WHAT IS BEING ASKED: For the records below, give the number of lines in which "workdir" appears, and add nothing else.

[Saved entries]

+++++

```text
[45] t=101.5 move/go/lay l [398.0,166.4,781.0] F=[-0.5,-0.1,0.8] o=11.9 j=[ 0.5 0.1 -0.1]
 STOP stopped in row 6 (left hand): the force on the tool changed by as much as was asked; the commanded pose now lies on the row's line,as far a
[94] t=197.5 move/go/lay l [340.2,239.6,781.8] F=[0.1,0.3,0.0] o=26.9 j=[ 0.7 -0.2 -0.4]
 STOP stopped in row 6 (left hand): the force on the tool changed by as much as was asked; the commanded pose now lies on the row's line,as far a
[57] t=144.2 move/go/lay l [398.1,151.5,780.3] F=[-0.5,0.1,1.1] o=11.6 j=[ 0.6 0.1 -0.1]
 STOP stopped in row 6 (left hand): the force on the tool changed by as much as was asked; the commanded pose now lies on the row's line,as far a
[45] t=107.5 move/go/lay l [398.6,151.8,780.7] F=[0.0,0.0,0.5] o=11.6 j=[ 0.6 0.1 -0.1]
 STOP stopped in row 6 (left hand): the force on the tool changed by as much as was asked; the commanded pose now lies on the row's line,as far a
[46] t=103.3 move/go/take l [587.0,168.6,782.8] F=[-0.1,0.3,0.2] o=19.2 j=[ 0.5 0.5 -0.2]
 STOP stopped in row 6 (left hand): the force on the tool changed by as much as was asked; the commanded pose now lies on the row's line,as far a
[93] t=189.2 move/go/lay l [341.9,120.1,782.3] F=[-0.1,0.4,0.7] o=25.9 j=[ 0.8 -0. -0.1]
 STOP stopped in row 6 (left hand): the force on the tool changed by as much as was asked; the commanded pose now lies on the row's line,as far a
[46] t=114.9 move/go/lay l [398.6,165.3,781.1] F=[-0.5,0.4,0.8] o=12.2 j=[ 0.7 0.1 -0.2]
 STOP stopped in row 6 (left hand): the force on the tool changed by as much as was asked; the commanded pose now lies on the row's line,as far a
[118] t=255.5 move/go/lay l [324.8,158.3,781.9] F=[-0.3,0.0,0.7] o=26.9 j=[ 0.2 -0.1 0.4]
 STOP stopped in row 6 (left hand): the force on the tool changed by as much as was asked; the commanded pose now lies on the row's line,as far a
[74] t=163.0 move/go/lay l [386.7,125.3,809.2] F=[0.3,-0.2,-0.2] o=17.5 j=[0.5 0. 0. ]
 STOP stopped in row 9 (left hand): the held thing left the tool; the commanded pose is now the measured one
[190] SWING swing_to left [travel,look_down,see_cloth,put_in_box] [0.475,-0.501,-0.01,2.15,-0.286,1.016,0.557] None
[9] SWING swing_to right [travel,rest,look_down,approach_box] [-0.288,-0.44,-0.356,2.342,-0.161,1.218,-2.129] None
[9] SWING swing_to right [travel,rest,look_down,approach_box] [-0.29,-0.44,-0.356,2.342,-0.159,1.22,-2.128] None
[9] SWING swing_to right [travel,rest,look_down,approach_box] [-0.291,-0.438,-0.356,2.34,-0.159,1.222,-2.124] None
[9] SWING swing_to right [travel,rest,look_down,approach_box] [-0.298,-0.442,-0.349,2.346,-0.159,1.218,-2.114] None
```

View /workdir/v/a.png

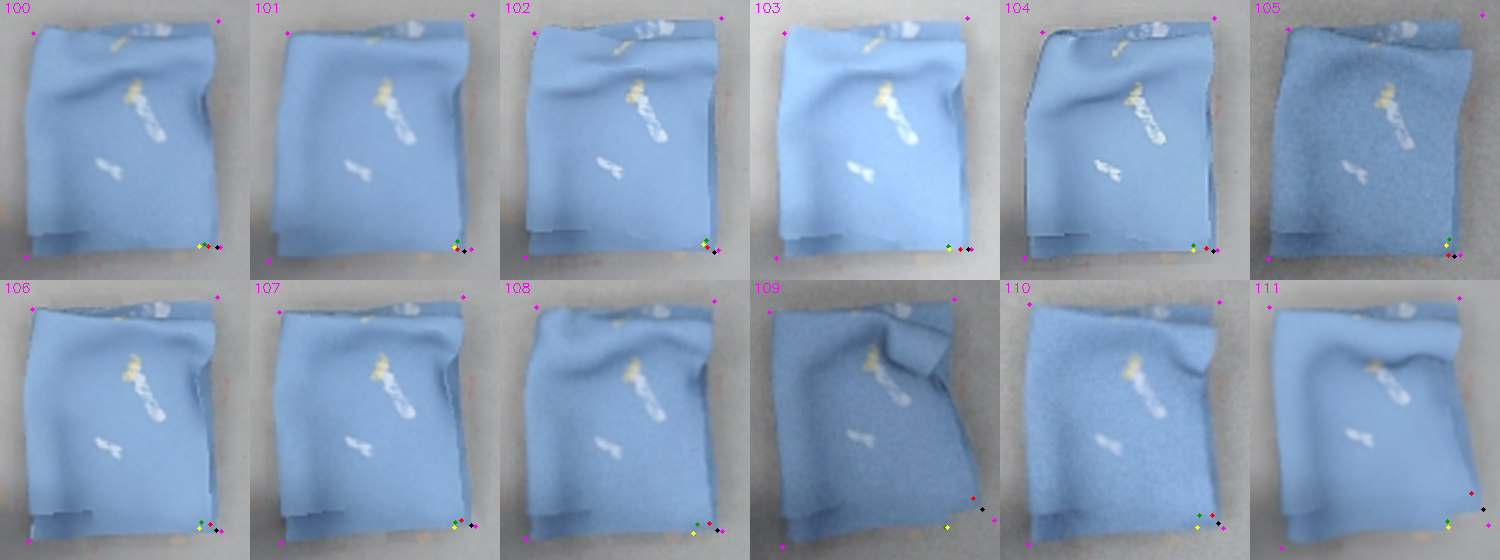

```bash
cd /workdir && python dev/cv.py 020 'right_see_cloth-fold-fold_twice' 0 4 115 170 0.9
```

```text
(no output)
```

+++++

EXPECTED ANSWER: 2